Increasing sensitivity of cell tracking by changing labeling and detection from SPECT to PET
Cell tracking by gamma imaging with radionuclides has been performed clinically for over 30 years and is used for tracking autologous leukocytes to detect sites of infection/inflammation. The standard radiolabelling methodology has been non-specific assimilation of lipophilic, metastable complexes of indium-111 (with oxine) or technetium-99m (with HMPAO). Regenerative medicine and immune cell-based therapies are creating new roles for clinical tracking of these cells. Conventional cell radiolabelling methods have been applied for some of these cell types, but for clinical use new applications will require detection of small lesions and small numbers of cells beyond the sensitivity of traditional gamma camera imaging with In-111 or Tc-99m (e.g. coronary artery disease, diabetes, neurovascular inflammation and thrombus), creating a need for positron-emitting radiolabels to exploit the better sensitivity, quantification and resolution of clinical PET.

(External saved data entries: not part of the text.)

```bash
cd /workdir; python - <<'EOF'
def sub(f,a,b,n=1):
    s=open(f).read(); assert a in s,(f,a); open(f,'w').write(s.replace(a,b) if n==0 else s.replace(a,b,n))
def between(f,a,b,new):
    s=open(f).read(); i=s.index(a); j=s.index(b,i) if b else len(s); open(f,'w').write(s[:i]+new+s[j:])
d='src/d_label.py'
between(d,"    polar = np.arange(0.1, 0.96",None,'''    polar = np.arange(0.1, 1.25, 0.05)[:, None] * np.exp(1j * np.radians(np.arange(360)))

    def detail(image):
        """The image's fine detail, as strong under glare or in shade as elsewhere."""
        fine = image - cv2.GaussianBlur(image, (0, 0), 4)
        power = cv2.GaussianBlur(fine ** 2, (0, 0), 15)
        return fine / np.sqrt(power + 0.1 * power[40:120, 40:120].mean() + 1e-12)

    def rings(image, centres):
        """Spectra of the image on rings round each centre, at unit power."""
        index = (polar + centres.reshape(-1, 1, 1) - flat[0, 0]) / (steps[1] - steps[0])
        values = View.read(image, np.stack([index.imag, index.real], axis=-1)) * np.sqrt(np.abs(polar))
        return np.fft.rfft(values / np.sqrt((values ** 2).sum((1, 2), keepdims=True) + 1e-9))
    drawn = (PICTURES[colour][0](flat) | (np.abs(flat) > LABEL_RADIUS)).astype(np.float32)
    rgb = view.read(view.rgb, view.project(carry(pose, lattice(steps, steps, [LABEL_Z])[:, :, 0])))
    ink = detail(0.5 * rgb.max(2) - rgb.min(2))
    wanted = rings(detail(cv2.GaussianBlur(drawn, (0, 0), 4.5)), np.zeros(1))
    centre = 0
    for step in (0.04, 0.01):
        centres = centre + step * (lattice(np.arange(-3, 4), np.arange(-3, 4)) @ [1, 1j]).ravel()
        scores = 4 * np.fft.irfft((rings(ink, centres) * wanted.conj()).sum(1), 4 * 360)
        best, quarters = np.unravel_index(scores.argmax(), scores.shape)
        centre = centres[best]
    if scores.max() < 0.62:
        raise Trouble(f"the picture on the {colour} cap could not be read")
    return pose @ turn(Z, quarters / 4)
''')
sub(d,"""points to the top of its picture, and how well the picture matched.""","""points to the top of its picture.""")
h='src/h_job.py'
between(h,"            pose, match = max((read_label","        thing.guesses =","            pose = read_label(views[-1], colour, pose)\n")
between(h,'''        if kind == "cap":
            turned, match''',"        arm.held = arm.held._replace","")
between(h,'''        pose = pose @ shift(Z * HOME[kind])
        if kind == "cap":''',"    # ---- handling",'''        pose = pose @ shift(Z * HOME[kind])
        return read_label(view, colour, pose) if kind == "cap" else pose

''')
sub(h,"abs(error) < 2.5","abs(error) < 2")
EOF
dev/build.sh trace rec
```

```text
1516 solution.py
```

So far the search for positron emitting (PET) radiolabels for cells has met with limited success. The near-ubiquitous presence of glucose transporters allows labelling with [18F]-FDG but labelling efficiencies are highly variable, the radiolabel is prone to rapid efflux, and the short half-life (110 min) of F-18 allows only brief tracking. Copper-64 offers a longer (12 h) half-life and efficient cell labelling using lipophilic tracers but rapid efflux of label from cells is a persistent problem and a still longer half-life would be preferred. A “PET analogue” of In-111 oxine, capable of cell tracking over 7 days or more, would be highly desirable but is not yet available.
Zr-89 Oxine: a PET cell radiolabelling agent for long term in vivo cell tracking
This paper describes the first synthesis of Zr-89 oxine, and comparison with In-111 oxine for labelling several cell lines, human leukocytes and tracking of the cancer cell line GFP-5T33 cells in mice. The new lipophilic, metastable complex of Zr-89 can radiolabel a range of cells, independently of specific phenotypes, providing a long-sought solution to the unmet need for a long half-life positron-emitting radiolabel to replace In-111 for cell migration imaging. In addition to the expected advantages (enhanced sensitivity, resolution and quantification) of cell tracking with PET rather than scintigraphy or SPECT, Zr-89 shows less efflux from cells in vitro and in vivo than In-111. GFP-5T33 is a syngeneic murine multiple myeloma model originating from the C57Bl/KaLwRij strain, engineered to express green fluorescent protein (GFP). It was chosen for this work because the fate of the cells after i.v. inoculation is known from the literature. Intravenously injected cells migrate exclusively to the liver, spleen and bone marrow. Furthermore as the radiolabelled cells were GFP positive it was possible to validate the non-invasive images by using flow sorting of the GFP positive cells and negative cells. After flow sorting the authors were able to show that after 7 days in vivo the Zr-89 Oxine cells remained viable for the duration of the study, and that ~95% of radioactivity was present in viable GFP+ cells. The excellent in vivo survival and retention of radioactivity by the cells at 7 days, coupled with the demonstrated ability to acquire useful PET images up to 14 days, significantly extend the typical period over which cells can be tracked by radionuclide imaging with directly labelled cells.
The use of PET Zr-89 oxine for cell tracking could have a dramatic impact in the investigation of infection, inflammation and cell-based therapies in humans.